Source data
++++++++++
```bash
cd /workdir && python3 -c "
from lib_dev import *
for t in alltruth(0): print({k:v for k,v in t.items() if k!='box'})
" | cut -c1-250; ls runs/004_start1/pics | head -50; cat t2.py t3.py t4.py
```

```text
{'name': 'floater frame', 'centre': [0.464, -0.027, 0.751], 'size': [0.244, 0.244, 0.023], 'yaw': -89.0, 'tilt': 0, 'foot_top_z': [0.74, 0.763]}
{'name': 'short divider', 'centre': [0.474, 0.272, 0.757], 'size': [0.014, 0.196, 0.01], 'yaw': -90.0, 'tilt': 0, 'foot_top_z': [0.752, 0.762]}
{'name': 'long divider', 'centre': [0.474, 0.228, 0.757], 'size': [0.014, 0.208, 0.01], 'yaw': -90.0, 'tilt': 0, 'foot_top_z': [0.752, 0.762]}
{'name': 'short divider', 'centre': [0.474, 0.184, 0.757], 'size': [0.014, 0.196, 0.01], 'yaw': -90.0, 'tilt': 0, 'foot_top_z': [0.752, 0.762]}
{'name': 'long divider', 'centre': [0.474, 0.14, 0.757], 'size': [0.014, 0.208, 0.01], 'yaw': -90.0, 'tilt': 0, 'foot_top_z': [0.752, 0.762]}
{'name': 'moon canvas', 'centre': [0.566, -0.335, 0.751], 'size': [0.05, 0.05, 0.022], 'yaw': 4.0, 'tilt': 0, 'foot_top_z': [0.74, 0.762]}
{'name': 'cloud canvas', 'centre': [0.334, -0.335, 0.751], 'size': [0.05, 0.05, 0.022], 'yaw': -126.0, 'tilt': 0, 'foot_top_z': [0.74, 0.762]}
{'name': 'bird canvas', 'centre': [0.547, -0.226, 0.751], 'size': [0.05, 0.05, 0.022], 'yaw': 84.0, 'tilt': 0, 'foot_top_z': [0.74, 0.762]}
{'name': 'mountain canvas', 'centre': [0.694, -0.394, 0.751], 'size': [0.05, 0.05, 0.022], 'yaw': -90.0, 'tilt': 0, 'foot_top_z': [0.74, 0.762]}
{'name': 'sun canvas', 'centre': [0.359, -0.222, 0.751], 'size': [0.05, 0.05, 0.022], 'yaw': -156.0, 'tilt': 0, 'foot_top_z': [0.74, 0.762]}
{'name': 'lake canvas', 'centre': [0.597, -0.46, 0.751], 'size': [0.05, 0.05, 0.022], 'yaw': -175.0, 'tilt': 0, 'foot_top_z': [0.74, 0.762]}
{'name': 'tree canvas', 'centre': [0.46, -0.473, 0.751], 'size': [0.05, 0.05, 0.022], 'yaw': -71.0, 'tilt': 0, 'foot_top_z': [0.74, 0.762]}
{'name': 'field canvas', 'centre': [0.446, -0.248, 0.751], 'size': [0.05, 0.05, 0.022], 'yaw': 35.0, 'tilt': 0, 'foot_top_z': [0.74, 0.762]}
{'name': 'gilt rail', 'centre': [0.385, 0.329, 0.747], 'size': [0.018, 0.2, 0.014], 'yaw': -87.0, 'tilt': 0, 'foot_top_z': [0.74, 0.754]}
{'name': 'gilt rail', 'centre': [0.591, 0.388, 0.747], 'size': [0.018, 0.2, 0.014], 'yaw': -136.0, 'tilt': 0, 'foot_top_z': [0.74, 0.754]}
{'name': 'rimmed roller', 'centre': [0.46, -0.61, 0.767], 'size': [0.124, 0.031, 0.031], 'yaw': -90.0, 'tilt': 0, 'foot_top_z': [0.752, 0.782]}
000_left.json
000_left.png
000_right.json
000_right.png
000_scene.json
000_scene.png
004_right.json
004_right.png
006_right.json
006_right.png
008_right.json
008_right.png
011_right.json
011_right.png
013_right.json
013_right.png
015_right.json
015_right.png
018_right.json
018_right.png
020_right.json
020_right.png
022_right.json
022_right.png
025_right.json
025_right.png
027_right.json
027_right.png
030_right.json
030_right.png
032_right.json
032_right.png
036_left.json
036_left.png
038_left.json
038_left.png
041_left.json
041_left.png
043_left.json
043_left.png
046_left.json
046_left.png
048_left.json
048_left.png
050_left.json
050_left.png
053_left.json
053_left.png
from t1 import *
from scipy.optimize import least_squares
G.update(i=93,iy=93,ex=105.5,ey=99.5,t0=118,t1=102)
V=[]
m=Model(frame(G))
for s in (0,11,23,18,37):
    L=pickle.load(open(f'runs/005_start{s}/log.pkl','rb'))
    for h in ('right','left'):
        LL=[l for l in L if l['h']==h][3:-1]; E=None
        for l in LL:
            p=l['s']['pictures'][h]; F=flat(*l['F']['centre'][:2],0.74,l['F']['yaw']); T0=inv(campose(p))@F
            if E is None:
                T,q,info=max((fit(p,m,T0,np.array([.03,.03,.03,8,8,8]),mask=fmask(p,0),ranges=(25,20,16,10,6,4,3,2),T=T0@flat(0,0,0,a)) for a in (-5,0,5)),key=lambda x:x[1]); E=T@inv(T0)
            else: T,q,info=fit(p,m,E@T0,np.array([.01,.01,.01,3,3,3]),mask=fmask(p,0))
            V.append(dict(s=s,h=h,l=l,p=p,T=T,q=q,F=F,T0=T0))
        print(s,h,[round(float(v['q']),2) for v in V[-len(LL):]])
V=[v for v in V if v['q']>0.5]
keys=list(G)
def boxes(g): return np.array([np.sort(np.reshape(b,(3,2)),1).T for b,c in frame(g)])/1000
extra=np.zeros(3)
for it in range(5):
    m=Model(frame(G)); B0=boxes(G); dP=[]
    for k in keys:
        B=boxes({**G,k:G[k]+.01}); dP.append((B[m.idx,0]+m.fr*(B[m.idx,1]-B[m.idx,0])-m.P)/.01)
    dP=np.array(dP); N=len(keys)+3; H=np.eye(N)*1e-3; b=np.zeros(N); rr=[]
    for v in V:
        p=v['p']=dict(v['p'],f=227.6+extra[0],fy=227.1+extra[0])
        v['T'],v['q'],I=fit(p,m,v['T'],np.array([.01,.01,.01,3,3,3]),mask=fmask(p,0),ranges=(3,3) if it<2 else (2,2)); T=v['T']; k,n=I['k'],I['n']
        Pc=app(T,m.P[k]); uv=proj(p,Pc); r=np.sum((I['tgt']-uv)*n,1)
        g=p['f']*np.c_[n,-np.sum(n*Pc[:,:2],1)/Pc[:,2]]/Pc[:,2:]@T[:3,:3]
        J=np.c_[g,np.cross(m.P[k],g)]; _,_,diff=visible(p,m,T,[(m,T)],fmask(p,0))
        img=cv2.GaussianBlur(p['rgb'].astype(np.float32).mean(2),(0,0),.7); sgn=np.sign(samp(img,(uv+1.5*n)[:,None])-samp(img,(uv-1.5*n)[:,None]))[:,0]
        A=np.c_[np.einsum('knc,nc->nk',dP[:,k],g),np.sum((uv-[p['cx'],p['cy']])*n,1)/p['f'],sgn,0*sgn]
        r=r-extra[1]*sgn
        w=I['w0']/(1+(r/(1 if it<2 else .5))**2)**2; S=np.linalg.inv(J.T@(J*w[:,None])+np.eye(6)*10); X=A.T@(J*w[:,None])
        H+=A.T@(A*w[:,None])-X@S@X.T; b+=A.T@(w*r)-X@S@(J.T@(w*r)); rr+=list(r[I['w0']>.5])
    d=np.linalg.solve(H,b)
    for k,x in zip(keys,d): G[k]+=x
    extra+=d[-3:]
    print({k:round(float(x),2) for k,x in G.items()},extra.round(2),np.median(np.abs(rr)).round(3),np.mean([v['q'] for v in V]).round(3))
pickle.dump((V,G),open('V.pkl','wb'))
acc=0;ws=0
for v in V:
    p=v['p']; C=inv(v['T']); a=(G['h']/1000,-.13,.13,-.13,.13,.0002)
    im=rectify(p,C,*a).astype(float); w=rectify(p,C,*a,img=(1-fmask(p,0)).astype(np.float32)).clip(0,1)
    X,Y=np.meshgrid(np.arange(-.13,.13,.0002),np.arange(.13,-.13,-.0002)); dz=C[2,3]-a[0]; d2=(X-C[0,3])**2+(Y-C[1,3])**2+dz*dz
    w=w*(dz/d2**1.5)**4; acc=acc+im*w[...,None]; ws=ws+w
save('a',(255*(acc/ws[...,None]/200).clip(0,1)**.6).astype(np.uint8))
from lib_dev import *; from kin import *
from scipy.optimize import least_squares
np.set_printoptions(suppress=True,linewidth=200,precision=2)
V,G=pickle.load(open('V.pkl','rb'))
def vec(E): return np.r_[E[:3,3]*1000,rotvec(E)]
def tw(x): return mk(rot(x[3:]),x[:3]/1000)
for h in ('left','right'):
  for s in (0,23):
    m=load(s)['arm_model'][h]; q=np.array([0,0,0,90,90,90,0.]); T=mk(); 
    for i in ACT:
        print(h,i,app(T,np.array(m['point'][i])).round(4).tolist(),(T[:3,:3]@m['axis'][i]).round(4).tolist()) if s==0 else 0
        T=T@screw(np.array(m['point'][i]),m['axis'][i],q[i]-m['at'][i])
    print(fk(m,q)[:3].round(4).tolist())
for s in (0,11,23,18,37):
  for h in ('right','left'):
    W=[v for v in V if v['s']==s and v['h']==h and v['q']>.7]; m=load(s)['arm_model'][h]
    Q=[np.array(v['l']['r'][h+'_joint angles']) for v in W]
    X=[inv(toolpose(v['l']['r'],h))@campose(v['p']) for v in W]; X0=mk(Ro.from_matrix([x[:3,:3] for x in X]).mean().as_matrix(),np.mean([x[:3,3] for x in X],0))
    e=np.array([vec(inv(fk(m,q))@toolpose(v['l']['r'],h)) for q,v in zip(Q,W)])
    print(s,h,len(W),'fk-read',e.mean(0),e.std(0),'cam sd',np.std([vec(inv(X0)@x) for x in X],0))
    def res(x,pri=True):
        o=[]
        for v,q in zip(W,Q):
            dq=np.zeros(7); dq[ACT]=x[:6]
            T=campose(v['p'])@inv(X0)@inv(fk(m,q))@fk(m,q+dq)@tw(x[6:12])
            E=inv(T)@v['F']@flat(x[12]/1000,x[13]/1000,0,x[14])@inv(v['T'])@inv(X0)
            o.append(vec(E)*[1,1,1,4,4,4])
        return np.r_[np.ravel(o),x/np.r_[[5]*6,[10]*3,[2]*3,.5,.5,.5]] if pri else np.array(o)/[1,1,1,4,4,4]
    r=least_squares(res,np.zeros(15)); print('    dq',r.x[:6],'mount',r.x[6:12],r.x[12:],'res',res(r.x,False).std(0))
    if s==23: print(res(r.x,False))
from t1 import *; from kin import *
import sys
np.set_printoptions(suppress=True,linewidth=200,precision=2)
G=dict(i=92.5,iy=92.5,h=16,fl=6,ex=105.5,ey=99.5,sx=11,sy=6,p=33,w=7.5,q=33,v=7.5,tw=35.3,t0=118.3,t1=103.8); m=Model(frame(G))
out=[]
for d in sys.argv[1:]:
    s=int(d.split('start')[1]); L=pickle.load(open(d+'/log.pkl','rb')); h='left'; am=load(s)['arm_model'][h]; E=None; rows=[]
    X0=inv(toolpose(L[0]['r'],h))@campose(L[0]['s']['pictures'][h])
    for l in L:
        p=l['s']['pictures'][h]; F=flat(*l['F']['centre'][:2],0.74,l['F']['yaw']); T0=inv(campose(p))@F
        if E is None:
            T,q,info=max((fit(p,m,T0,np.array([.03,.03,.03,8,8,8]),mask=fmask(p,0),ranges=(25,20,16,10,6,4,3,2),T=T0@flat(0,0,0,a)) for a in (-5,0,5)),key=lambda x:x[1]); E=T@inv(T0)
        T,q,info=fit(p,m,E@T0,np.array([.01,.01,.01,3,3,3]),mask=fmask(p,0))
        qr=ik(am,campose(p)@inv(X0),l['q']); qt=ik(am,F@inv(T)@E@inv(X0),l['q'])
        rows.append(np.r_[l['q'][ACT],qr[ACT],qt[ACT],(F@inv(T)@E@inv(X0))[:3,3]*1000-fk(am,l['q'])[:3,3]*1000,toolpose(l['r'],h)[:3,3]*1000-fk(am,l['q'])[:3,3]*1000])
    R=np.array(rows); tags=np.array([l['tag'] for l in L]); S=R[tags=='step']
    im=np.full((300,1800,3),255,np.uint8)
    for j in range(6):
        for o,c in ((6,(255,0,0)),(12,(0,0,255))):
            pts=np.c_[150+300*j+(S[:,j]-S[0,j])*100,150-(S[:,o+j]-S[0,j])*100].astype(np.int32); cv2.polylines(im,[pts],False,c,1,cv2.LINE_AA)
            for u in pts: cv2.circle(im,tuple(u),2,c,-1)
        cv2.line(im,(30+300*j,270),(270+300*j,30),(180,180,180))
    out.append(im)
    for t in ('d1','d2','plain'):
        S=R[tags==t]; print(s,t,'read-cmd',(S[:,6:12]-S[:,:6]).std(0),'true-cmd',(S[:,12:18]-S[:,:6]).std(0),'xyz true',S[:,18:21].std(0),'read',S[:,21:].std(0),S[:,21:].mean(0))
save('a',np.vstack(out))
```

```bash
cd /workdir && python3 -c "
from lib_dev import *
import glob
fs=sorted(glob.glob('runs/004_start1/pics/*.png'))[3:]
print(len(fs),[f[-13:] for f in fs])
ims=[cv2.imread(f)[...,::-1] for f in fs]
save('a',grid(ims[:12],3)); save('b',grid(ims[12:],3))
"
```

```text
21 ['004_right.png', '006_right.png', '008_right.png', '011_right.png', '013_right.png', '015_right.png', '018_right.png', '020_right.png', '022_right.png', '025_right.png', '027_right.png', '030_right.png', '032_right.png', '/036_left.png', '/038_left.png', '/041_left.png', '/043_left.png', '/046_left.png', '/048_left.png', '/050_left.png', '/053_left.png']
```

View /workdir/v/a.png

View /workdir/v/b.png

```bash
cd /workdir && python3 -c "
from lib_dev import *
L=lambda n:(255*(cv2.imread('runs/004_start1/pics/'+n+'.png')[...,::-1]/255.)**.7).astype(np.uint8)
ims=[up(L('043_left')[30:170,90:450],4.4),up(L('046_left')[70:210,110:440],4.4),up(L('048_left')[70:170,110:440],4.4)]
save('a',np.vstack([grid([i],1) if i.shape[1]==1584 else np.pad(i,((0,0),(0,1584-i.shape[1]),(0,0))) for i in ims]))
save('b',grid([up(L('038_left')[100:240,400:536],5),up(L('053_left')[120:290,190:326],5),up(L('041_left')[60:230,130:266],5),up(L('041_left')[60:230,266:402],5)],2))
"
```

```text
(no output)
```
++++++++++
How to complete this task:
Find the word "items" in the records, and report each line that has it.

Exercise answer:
for t in alltruth(0): print({k:v for k,v in t.items() if k!='box'})
    print({k:round(float(x),2) for k,x in G.items()},extra.round(2),np.median(np.abs(rr)).round(3),np.mean([v['q'] for v in V]).round(3))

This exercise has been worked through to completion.